Sultan of Deli
- Reign: 1700-1720
- Predecessor: Tuanku Panglima Perunggit
- Successor: Tuanku Panglima Pasutan

Regnal name
- Tuanku Panglima Paderap
- Father: Tuanku Panglima Perunggit
- Religion: Sunni Islam

= Paderap =

Third Ruler of Deli Sultanate

Tuanku Panglima Paderap, also called Panglima Deli, was the third ruler of the Deli Sultanate, now part of North Sumatra, Indonesia. He succeeded his father Tuanku Panglima Perunggit, who died around 1700. Paderap had four sons, namely Tuanku Jalaluddin (or Kejuruan Metar), Tuanku Panglima Pasutan (or Kejuruan Padang), Tuanku Tawar (or Kejuruan Santun), and Tuanku Umar (or Kejuruan Junjongan).
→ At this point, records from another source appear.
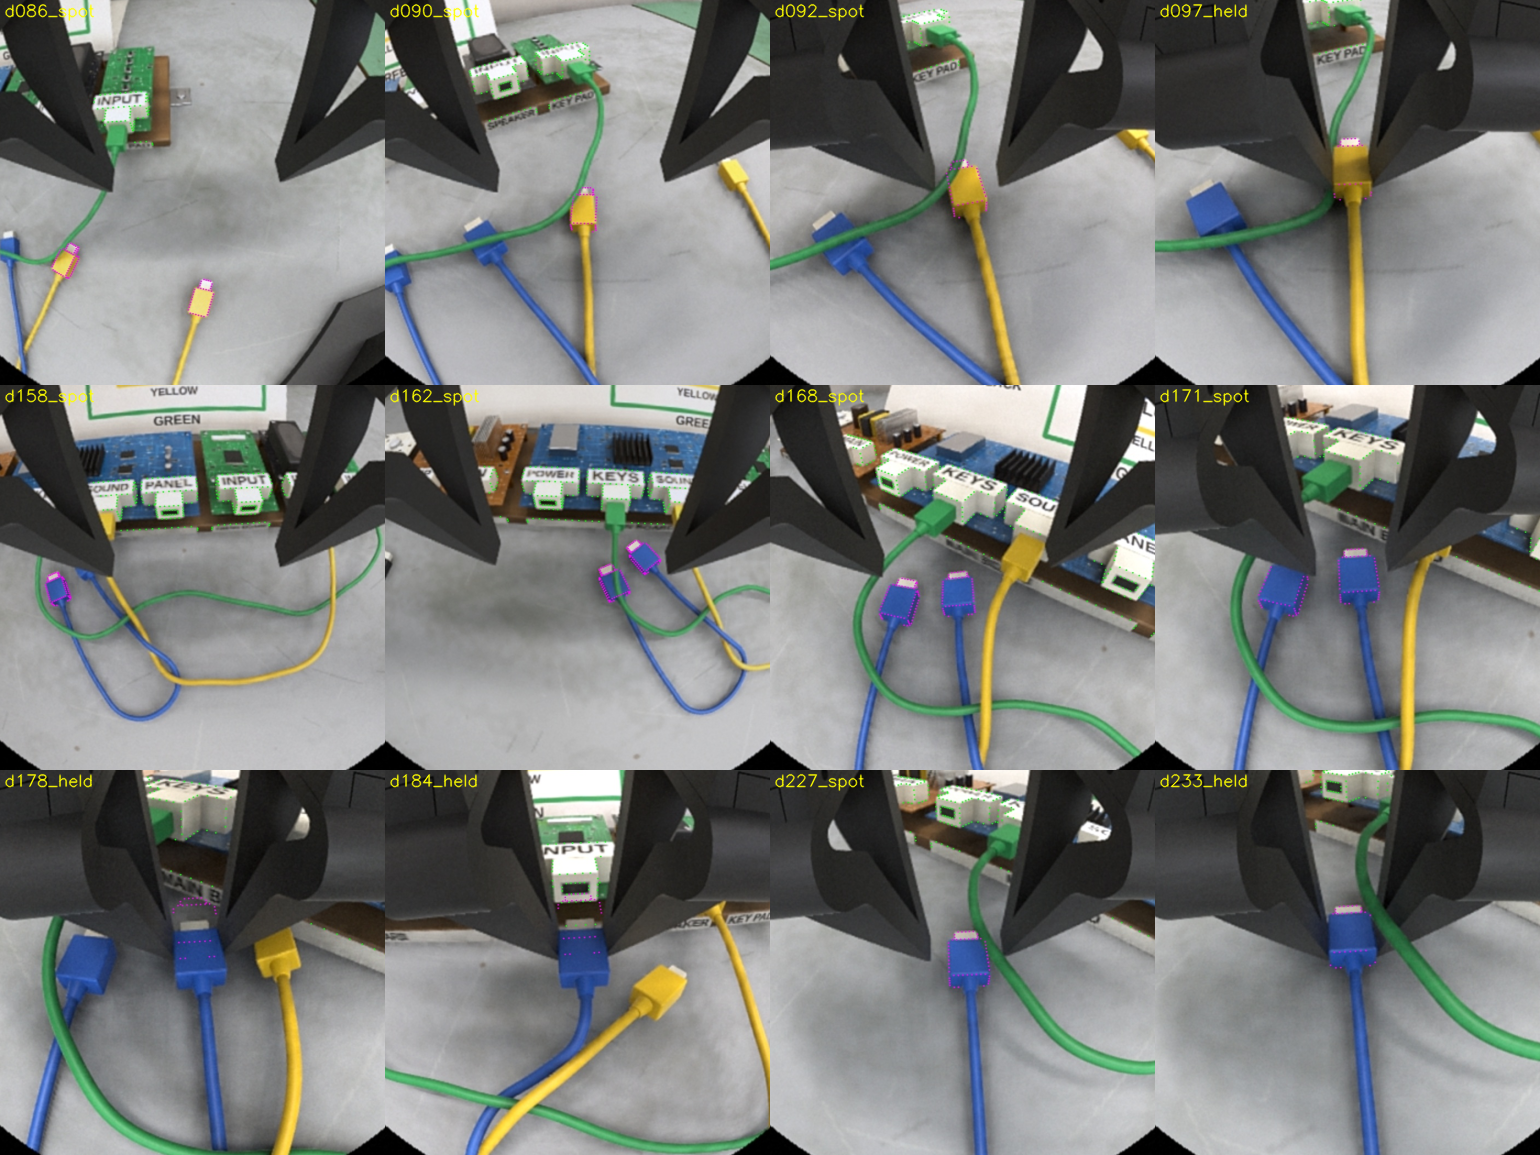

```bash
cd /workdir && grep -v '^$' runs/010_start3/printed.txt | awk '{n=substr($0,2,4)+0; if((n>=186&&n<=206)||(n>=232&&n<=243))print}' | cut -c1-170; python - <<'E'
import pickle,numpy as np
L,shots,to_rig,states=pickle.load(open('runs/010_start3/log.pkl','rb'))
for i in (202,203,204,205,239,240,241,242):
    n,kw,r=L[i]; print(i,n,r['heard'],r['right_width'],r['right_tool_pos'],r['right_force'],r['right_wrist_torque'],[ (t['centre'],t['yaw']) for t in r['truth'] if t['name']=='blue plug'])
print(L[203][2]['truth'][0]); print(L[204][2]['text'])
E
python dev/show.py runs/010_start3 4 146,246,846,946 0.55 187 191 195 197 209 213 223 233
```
A power struggle happened in the Deli after Paderap died in 1720. Jalaluddin, Paderap's first son, could not replace him because of a physical disability. It was Pasutan who became the fourth ruler of Deli, while his younger brother Umar became the first ruler of the Serdang Sultanate.

Paderap was buried in Pulau Brayan district in Medan city.